May seem like heady reading from these descriptions but it's very accessible and despite a fair amount of classical allusions it feels aimed squarely at people outside the venn diagram of haughty literary types or even at non-readers altogether given both a certain cinematic quality and the fact it revels in the book as a physical object that, somewhat ironically, sets it apart from other novels and makes for a 'one of one' experience all round. At least imo it hits that sweet spot between being accessible and highly ambitious and inventive, and delivers enough authentic payoff to get away with both its vagaries and a refusal to give easy answers.
The whole thing also feels like proto-creepypasta with overlaps into concepts like SCP and the Backrooms so it's certifiably zoomer compatible.
At 1/31/24 09:58 AM, Jackho wrote:The end of the first month approaches. If anyone else has updates for January get 'em logged.
I thought I'd be able to complete the first book this month, but unfortunately work seems to be getting more hectic these days. I currently have like 20 pages to finish, for what it's worth. Thankfully I still have one month of leeway to finish, in the worst case.

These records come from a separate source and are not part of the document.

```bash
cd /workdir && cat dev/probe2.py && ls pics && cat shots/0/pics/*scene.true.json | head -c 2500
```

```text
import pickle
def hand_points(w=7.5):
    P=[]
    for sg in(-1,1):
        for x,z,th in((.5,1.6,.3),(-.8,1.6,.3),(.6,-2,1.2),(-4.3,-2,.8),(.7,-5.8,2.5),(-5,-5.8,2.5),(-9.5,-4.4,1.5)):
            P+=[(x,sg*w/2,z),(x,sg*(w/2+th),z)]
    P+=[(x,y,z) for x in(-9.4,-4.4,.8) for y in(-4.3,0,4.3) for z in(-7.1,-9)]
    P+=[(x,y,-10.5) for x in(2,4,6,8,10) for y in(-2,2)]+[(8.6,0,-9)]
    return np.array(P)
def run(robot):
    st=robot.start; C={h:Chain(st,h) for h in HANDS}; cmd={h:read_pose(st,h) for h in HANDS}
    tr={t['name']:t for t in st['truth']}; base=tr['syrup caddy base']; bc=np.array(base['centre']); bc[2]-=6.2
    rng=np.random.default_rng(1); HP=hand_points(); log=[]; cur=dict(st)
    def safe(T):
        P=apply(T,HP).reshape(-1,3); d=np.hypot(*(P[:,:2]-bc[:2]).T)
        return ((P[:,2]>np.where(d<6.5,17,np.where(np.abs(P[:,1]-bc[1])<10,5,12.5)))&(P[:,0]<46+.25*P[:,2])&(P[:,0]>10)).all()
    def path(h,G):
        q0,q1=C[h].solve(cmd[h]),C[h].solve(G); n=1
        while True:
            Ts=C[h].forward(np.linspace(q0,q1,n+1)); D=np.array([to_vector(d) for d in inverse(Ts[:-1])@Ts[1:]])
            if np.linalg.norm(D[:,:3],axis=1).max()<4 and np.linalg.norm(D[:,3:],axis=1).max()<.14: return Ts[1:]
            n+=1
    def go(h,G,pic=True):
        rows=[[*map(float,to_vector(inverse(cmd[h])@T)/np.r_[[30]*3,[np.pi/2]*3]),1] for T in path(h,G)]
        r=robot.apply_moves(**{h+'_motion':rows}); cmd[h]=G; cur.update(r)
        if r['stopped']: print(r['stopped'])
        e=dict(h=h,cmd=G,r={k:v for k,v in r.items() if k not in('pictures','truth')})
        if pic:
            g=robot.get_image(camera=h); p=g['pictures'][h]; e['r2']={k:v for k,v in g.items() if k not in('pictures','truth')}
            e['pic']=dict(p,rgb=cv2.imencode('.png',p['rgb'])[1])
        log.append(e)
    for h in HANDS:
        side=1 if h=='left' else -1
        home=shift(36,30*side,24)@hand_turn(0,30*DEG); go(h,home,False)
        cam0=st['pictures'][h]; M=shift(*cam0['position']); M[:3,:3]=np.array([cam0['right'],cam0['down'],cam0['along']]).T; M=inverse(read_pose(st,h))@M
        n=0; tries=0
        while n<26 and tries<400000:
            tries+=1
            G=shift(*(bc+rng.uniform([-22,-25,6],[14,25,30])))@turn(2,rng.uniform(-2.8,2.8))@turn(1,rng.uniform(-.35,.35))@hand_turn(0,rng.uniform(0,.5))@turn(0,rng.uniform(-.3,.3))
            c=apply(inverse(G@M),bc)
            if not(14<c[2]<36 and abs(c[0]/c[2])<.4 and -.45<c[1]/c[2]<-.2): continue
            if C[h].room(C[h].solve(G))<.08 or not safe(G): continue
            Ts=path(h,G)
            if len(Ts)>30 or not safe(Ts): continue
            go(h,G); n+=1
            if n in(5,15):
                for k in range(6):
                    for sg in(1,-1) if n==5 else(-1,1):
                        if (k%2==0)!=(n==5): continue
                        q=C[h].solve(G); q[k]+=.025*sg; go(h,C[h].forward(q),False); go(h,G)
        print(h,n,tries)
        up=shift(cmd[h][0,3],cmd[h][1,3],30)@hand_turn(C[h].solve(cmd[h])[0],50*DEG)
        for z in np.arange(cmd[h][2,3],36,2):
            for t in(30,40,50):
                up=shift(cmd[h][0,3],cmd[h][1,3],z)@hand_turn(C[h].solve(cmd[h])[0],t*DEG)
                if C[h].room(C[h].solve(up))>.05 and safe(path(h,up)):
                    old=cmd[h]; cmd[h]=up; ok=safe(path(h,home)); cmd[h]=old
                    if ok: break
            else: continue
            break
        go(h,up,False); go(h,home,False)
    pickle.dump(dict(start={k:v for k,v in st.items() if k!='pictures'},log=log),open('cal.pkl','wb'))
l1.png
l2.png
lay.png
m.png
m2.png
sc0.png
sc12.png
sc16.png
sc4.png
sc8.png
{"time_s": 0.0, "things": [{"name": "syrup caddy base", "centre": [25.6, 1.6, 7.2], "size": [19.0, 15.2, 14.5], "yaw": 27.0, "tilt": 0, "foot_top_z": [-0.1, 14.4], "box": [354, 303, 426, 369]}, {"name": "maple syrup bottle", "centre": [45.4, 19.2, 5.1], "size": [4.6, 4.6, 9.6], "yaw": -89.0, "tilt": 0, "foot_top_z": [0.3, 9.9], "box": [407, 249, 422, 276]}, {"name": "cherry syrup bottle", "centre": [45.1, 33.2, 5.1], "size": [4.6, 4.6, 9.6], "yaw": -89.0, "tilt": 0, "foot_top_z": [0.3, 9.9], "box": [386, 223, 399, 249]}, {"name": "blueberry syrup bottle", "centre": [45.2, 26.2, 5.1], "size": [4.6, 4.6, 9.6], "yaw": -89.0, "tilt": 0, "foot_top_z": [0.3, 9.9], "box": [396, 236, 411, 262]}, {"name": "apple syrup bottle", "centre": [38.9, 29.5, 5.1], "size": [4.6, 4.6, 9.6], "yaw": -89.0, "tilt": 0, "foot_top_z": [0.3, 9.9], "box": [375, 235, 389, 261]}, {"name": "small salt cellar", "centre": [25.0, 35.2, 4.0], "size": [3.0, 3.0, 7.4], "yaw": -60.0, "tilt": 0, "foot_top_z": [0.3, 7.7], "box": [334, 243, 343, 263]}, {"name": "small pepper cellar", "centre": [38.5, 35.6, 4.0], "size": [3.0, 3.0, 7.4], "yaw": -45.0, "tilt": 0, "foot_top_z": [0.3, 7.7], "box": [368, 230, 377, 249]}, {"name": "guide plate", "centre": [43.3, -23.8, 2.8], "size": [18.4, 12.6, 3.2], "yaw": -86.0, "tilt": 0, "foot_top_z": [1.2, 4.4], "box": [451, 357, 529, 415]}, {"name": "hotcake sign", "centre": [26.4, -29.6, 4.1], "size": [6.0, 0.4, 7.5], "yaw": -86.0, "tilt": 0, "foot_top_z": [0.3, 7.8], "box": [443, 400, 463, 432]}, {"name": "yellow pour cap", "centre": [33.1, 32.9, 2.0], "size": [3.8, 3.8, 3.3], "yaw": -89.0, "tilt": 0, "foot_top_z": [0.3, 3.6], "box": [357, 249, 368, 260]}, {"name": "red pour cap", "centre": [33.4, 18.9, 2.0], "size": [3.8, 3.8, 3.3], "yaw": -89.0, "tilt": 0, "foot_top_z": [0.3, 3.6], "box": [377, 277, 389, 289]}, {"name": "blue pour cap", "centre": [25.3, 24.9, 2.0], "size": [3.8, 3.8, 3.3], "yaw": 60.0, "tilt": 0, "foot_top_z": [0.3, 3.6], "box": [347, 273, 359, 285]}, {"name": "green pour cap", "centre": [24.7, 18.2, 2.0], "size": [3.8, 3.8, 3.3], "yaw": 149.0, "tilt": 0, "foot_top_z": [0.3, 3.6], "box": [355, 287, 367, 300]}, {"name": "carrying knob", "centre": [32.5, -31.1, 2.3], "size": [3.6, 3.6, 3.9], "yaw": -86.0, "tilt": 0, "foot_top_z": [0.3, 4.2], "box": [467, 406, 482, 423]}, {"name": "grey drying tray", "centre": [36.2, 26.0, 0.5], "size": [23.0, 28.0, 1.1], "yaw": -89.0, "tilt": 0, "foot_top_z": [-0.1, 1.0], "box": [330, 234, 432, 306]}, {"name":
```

Slint approves of me! | "This is Newgrounds.com, not Disney.com" - WadeFulp
"Sit look rub panda" - Alan Davies
4. Remainder by Tom McCarthy
This is one of the oddest books I have ever read. The prose is simple in a good way and flows with ease, which helps keep you focused. This story took me on a long voyage that had me questioning everything in the book and made me hyper-aware of trivial everyday things. Without spoiling anything, I'd recommend anybody looking for an awkward, unique, and very British at times story, to read this.